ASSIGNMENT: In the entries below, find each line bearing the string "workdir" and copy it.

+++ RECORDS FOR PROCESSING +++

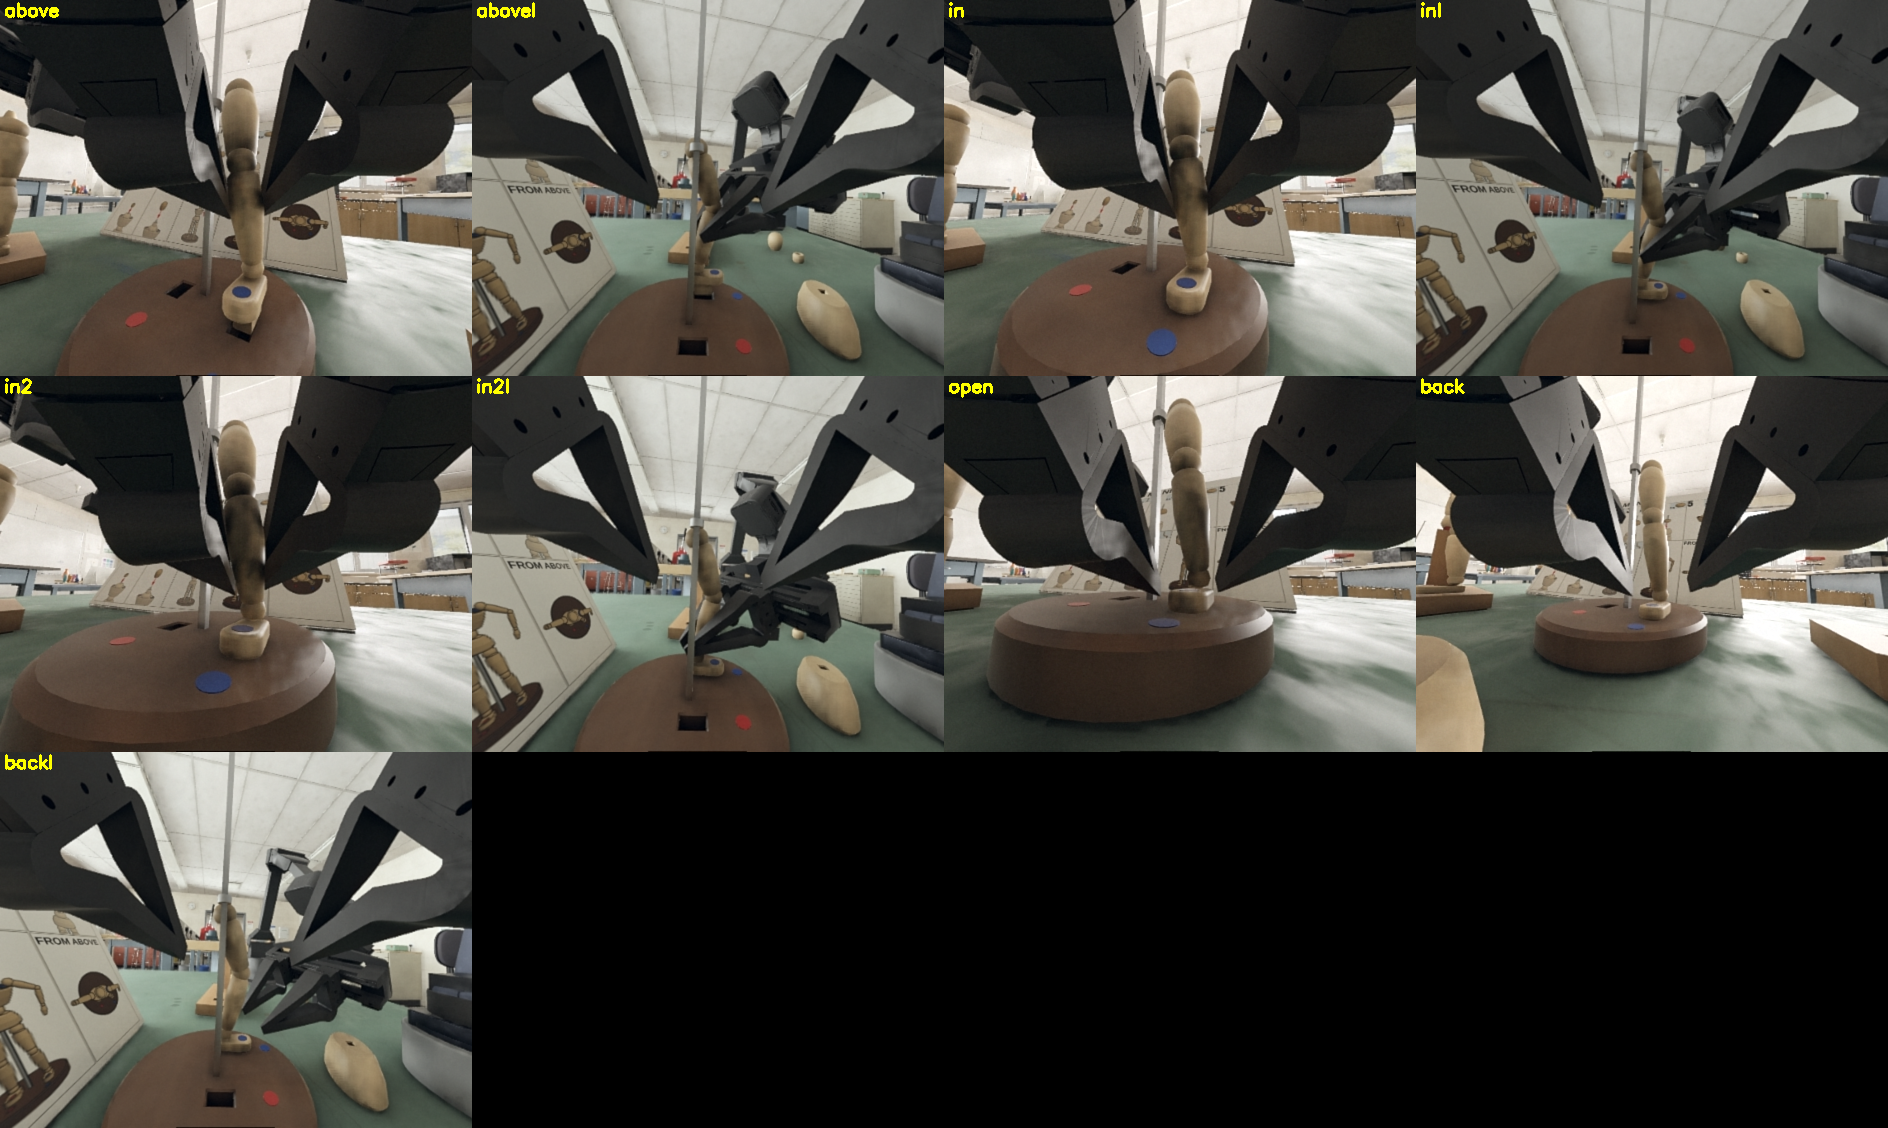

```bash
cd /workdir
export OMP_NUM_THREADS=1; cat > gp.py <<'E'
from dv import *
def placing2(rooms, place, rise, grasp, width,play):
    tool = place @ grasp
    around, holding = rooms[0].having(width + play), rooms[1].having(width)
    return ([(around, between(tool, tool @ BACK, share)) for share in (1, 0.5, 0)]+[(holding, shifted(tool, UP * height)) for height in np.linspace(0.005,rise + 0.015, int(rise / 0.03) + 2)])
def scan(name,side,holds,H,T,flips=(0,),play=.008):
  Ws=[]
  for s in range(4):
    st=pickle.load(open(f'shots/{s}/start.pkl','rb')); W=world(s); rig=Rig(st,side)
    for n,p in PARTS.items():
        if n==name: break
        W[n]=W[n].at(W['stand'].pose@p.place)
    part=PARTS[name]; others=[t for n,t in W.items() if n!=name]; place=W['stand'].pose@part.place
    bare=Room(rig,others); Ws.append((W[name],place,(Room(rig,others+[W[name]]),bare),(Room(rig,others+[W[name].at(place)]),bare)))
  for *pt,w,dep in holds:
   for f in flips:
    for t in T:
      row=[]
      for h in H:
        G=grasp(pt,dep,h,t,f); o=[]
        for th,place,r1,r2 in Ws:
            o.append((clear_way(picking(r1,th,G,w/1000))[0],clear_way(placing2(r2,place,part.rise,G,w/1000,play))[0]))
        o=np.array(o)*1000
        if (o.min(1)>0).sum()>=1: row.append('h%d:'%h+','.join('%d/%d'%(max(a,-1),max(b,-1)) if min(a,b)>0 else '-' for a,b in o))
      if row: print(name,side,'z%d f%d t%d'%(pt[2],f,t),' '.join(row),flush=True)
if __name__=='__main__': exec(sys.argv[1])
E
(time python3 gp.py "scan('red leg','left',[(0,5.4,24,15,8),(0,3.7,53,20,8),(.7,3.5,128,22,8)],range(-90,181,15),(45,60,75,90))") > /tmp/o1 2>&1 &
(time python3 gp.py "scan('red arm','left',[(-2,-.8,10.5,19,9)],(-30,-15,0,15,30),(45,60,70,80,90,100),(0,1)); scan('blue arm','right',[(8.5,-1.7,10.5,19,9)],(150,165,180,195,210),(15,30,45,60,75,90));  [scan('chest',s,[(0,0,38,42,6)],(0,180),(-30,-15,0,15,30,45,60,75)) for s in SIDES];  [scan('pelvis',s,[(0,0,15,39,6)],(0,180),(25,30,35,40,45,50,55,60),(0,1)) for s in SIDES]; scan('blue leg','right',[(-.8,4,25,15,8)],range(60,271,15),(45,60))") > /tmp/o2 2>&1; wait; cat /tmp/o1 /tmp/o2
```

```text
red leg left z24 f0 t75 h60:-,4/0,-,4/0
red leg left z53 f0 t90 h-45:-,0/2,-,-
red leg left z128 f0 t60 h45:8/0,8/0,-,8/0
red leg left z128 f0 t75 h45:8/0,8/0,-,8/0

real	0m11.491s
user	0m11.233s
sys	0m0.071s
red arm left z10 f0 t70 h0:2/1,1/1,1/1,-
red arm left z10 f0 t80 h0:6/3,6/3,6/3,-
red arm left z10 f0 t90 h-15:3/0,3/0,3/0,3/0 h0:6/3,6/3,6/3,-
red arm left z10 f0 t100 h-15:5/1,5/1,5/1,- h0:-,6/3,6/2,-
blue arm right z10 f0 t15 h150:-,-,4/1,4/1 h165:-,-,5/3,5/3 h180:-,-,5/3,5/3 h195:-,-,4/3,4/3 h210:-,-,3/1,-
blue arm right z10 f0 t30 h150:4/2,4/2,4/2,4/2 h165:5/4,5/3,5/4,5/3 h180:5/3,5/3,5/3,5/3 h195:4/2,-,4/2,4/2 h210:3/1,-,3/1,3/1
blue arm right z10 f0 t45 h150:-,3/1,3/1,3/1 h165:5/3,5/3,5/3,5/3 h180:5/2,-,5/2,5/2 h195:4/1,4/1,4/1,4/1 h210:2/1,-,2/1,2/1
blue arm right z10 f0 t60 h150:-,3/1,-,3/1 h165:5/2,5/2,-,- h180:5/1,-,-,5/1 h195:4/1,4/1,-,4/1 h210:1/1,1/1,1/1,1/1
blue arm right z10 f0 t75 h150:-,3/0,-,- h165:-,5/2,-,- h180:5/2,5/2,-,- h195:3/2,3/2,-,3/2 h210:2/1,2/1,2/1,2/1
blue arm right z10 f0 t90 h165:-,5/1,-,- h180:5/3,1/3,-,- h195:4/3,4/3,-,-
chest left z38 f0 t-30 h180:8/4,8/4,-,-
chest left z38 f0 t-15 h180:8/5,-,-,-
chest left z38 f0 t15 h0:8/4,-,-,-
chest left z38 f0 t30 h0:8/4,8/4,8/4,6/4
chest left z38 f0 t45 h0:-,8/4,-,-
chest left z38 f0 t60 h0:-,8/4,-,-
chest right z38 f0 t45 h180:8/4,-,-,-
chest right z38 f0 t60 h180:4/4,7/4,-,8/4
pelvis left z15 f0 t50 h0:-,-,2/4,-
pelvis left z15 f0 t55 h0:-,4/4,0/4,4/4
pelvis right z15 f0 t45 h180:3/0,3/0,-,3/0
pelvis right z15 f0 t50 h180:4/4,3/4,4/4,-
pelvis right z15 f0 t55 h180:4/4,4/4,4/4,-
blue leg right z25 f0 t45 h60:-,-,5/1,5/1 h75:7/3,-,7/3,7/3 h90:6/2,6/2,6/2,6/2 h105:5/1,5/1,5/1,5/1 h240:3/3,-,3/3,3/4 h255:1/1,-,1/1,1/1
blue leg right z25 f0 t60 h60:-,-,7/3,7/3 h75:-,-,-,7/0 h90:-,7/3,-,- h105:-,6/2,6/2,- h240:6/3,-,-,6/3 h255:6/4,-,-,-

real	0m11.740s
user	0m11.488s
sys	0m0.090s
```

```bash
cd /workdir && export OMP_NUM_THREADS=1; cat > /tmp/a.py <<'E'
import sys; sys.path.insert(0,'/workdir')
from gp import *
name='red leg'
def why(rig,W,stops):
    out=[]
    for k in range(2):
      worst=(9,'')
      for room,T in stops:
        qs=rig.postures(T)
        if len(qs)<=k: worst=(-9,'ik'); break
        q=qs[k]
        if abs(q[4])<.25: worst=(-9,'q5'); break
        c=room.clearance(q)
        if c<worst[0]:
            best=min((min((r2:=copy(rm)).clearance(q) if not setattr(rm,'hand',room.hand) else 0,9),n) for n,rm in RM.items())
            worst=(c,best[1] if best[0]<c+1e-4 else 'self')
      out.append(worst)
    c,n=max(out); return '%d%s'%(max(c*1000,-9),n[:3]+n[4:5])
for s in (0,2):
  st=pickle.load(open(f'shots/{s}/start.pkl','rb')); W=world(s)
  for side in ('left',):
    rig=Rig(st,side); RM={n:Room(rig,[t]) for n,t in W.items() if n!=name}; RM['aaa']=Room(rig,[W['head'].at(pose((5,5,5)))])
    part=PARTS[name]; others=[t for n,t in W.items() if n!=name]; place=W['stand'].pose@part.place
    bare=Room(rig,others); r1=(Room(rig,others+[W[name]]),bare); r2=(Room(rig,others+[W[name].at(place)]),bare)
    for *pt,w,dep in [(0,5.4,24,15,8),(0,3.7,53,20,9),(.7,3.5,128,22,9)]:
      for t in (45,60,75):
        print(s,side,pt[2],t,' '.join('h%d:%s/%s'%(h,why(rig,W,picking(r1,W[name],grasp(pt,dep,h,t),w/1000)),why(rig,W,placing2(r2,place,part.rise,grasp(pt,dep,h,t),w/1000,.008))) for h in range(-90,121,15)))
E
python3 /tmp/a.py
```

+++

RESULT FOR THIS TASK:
cd /workdir
cd /workdir && export OMP_NUM_THREADS=1; cat > /tmp/a.py <<'E'
import sys; sys.path.insert(0,'/workdir')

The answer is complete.